Eyes Turned Skyward is a fast-paced, absorbing, and emotionally riveting story about a mother and daughter who are able to repair the fissures in their relationship as, individually, they attain an enhanced sense of self-worth, accomplishment, and place in the world. For Peggy, reckoning the emotional traumas of her past frees her to heal her relationship with her only daughter, while Kathy finds her voice and learns to express her desires and feelings, and insist upon being treated with respect. Dillon presents the story from an unabashedly feminist viewpoint, but never permits her narrative to lapse into a heavy-handed tone. Rather, she effectively explores her themes through the experiences of and challenges her characters face, allowing plot developments and her characters’ reactions to them to illustrate the various ways in which they are subjected to sexism and misogyny.
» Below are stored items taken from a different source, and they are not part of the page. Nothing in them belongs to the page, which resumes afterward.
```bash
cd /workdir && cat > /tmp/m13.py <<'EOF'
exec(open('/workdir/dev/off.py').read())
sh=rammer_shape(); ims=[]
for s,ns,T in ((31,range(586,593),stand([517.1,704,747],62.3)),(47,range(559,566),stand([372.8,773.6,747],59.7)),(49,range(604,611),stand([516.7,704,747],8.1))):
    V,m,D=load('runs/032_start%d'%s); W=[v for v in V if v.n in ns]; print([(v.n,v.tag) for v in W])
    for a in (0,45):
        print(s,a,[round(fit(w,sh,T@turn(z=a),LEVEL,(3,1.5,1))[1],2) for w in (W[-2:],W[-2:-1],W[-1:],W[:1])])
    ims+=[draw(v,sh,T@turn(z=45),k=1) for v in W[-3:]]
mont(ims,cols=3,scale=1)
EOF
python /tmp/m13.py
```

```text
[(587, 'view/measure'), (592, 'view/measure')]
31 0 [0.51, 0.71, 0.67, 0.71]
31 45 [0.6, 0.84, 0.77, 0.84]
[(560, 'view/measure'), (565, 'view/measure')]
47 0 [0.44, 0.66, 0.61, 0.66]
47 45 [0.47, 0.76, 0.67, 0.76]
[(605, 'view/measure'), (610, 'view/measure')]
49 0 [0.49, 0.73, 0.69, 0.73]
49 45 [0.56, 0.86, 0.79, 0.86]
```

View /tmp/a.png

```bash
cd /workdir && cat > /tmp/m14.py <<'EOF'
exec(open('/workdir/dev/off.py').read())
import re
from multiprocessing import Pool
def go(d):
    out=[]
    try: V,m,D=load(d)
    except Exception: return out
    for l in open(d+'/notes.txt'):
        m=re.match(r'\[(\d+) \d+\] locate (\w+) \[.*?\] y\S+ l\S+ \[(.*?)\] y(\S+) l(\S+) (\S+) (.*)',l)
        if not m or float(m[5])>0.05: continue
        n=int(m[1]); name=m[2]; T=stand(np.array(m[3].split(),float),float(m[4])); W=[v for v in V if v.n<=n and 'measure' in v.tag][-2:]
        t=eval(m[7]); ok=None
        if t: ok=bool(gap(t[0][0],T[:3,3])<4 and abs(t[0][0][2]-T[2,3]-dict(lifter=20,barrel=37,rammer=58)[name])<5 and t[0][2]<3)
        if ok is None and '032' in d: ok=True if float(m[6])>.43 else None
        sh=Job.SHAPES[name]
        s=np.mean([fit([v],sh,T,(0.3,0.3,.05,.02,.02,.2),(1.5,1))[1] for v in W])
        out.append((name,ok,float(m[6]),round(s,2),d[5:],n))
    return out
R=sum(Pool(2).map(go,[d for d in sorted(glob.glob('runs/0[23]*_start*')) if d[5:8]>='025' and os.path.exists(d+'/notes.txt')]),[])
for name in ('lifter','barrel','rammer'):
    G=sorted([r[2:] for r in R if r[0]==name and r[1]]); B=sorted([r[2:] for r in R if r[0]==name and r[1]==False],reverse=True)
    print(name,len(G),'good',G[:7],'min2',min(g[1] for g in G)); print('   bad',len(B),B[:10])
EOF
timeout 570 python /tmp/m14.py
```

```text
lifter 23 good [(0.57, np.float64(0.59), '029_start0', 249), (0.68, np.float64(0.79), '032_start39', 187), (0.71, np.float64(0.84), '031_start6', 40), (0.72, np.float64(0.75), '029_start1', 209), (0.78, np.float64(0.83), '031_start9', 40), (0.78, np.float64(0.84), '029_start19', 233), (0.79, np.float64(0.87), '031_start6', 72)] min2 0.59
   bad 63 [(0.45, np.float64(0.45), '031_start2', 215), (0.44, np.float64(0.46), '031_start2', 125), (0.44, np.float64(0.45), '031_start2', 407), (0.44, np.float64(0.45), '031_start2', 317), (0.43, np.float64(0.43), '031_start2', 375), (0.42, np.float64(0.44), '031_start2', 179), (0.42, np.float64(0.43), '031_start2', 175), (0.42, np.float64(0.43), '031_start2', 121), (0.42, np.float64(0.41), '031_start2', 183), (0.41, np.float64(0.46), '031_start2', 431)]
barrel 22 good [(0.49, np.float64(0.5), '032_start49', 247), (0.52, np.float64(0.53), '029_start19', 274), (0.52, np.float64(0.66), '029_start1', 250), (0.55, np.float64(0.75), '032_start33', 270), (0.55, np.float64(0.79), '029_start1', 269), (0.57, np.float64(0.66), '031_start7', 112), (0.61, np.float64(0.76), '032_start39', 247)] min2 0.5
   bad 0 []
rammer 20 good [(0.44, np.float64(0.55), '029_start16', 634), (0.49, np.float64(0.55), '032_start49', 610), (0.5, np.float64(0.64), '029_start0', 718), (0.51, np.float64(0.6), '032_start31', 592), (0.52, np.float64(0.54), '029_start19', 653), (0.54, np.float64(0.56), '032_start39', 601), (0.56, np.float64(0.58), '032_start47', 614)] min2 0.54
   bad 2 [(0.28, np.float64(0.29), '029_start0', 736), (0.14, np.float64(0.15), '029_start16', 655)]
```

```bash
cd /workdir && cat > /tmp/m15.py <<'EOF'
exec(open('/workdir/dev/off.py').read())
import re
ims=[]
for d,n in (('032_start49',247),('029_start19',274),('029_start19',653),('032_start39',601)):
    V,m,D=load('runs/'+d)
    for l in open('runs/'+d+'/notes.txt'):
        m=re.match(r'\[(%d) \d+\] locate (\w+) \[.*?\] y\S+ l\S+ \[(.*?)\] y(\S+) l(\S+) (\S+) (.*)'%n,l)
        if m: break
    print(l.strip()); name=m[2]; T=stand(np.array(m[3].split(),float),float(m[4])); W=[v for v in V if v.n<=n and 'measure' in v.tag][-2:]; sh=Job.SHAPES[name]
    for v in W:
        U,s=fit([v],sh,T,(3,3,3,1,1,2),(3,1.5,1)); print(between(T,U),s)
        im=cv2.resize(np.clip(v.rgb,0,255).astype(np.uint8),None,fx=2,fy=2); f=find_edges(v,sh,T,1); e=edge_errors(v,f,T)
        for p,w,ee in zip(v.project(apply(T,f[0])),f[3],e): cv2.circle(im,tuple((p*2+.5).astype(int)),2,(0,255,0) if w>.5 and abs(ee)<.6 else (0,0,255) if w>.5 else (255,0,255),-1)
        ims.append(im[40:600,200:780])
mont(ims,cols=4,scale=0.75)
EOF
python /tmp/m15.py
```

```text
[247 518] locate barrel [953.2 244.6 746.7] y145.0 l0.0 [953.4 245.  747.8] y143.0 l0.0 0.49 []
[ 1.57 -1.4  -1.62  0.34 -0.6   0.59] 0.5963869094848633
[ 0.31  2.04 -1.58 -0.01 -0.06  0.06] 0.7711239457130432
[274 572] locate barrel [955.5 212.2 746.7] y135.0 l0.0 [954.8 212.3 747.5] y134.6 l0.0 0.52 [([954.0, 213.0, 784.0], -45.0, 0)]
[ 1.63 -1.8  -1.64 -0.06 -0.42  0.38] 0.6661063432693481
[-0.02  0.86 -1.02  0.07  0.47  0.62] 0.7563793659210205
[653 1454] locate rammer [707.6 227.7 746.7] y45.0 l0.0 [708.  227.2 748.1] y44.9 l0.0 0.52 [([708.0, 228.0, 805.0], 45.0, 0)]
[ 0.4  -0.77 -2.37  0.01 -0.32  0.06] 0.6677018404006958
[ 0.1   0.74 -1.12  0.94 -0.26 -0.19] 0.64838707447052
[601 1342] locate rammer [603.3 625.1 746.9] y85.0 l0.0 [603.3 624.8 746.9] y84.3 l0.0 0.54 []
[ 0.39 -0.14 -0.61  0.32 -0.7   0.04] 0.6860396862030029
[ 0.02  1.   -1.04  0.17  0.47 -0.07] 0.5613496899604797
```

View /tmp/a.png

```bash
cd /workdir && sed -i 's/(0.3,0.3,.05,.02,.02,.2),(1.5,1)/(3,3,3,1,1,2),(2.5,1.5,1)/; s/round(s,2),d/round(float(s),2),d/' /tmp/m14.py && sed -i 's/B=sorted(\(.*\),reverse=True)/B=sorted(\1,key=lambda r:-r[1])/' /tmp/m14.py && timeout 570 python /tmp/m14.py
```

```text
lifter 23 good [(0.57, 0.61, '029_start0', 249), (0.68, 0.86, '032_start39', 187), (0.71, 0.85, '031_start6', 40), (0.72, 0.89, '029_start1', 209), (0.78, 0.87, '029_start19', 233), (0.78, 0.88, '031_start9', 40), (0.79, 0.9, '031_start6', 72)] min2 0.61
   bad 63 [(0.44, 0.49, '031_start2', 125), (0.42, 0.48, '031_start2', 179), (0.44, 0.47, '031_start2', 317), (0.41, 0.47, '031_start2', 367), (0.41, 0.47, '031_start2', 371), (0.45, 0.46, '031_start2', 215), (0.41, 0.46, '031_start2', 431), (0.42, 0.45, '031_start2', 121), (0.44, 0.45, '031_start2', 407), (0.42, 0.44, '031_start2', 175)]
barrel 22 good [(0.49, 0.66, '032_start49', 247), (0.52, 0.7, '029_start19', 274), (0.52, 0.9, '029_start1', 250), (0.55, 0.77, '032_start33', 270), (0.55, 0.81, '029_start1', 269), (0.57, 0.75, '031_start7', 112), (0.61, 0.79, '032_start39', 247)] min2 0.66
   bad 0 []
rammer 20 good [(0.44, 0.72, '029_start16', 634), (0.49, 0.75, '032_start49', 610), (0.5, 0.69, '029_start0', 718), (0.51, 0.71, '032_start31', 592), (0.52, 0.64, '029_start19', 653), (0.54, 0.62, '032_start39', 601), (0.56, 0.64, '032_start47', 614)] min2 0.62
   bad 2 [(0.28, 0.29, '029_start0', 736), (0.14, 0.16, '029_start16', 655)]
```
Ultimately, Eyes Turned Skyward is an homage to the brave women of the WASP who served their country selflessly on a volunteer basis, contributing to America’s victory. Because of outdated notions about the role of women in the military, and society as a whole, they were denied the recognition they deserved alongside male pilots. The WASP were finally granted military status when President Jimmy Carter signed the G.I. Bill Improvements Act of 1977, which even he initially opposed. Still, few people know that the WASP, culled from a candidate pool of 25,000 and an entering class of 1,830, flew a total of sixty million miles in seventy-eight different types of aircraft, delivering over 12,000 planes. “They towed, transported, tested, and taught. They broke barriers. . . . But they had been the ones to demonstrate possibility.” At the age of fifty-five, the fictional character of Peggy Mayfield and the real, heroic WASP finally, “quietly became war veterans.” And now, thanks to Dillon, more people know about their sacrifice and achievements.